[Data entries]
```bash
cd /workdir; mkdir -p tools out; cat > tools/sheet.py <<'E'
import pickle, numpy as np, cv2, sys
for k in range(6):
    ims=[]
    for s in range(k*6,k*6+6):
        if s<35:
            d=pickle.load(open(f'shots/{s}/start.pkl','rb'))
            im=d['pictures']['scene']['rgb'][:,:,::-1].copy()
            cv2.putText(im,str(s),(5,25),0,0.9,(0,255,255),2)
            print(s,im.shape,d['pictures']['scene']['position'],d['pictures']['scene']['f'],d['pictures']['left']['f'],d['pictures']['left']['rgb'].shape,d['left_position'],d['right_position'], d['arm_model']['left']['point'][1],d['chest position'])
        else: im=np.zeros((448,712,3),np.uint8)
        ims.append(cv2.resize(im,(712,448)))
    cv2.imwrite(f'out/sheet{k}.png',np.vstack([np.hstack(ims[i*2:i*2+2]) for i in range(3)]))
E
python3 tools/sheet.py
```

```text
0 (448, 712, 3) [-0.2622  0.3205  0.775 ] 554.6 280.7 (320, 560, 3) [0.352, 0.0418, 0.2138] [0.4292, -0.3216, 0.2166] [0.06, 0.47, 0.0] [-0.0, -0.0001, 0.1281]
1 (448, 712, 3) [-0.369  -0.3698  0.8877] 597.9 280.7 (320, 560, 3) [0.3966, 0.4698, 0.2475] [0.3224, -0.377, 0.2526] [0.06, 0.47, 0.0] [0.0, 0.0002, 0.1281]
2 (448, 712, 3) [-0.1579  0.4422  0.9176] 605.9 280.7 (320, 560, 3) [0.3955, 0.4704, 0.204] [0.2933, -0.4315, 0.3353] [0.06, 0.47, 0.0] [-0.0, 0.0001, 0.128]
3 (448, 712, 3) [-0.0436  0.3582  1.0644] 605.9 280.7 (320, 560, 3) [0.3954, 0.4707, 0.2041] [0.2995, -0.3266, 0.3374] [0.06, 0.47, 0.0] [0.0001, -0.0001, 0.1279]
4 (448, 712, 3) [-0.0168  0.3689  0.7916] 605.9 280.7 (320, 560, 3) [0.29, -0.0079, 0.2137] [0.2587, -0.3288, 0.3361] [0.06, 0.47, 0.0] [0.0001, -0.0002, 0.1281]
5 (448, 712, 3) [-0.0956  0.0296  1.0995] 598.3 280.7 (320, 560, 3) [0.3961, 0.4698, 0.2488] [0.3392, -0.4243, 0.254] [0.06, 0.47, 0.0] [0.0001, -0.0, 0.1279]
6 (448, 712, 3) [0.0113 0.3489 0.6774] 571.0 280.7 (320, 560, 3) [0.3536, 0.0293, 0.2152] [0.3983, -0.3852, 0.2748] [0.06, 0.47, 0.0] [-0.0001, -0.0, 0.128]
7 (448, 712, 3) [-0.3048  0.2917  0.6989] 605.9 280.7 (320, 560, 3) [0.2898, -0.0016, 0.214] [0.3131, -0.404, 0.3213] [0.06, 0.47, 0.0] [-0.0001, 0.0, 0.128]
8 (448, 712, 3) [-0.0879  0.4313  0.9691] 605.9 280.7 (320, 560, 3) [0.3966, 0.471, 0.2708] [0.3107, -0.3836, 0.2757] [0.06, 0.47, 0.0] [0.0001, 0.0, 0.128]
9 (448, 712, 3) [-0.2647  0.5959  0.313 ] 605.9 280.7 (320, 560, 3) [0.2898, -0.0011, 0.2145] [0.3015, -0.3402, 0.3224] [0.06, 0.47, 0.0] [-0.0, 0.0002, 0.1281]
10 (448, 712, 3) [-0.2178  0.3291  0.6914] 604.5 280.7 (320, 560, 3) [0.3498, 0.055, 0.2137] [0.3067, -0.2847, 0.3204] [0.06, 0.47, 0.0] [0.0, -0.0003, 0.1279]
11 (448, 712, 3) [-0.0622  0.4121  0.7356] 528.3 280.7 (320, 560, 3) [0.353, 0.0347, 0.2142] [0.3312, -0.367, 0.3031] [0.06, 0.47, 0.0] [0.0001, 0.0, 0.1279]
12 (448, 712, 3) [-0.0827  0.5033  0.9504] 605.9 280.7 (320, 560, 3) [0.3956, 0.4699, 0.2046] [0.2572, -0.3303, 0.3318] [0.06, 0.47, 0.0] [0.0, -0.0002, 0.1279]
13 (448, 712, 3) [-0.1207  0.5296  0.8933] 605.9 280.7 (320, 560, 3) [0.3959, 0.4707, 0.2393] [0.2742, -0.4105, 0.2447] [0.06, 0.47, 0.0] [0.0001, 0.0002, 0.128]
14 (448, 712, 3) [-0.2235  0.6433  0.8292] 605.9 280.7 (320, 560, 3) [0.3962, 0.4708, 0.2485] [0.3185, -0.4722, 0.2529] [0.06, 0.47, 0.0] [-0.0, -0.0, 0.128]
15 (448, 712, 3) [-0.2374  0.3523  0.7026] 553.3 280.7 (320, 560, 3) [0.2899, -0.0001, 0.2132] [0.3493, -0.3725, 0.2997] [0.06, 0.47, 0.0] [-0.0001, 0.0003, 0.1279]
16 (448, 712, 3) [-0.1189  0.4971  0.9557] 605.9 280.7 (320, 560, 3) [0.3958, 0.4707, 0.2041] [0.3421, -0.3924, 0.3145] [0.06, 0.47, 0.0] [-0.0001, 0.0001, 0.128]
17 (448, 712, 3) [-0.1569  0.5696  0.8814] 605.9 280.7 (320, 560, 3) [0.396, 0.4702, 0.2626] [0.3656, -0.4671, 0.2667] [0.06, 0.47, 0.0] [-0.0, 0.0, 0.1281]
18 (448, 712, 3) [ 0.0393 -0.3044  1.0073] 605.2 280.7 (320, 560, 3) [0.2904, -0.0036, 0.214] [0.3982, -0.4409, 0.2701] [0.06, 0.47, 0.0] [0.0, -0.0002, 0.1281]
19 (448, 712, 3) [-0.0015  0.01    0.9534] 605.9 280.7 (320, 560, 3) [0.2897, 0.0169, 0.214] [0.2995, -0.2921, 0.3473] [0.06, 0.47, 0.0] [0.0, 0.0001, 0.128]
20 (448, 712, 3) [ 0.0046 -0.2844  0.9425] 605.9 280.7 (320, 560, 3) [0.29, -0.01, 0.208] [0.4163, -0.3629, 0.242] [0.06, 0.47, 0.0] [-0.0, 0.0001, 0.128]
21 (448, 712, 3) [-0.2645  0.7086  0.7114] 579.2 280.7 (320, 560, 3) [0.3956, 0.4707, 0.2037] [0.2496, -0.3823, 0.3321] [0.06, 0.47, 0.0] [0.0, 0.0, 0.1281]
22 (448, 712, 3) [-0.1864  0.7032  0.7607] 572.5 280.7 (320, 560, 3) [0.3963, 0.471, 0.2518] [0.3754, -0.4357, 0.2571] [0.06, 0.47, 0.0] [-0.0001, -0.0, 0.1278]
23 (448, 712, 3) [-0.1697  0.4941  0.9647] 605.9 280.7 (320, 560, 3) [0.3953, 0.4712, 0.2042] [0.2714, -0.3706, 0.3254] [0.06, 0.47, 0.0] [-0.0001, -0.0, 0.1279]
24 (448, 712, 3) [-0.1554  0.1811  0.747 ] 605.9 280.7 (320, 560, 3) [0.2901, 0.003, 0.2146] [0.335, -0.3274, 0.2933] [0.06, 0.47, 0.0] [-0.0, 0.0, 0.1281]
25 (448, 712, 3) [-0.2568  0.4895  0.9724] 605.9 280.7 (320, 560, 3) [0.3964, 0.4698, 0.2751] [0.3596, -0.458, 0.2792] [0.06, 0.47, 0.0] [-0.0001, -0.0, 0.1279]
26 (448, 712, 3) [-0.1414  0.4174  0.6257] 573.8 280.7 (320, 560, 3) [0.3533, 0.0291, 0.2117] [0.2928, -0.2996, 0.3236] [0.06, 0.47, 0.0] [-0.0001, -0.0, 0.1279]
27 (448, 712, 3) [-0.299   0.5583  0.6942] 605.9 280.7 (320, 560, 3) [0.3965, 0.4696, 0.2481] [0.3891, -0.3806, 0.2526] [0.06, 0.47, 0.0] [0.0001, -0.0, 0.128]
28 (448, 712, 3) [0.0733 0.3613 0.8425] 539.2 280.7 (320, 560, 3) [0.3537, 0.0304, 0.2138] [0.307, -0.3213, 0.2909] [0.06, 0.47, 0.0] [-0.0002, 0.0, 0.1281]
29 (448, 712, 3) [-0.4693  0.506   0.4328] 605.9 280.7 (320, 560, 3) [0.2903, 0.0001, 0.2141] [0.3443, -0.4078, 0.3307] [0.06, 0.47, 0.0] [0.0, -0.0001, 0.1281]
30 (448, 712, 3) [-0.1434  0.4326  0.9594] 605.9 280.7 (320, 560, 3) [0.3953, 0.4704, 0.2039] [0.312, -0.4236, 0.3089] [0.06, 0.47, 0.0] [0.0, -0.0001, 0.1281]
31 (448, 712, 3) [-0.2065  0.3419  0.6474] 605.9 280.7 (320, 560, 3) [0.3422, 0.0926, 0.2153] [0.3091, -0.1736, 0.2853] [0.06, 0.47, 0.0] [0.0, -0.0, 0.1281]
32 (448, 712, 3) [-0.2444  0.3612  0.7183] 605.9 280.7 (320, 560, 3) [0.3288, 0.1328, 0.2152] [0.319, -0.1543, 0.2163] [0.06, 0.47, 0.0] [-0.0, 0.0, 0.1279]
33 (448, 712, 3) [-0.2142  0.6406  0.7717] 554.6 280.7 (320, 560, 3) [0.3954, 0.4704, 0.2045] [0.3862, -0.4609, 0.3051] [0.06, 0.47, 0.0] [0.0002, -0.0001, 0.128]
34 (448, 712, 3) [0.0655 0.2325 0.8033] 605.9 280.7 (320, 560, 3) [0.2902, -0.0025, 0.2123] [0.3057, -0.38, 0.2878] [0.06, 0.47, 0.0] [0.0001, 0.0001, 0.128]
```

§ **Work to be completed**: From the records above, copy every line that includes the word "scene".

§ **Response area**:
            im=d['pictures']['scene']['rgb'][:,:,::-1].copy()
            print(s,im.shape,d['pictures']['scene']['position'],d['pictures']['scene']['f'],d['pictures']['left']['f'],d['pictures']['left']['rgb'].shape,d['left_position'],d['right_position'], d['arm_model']['left']['point'][1],d['chest position'])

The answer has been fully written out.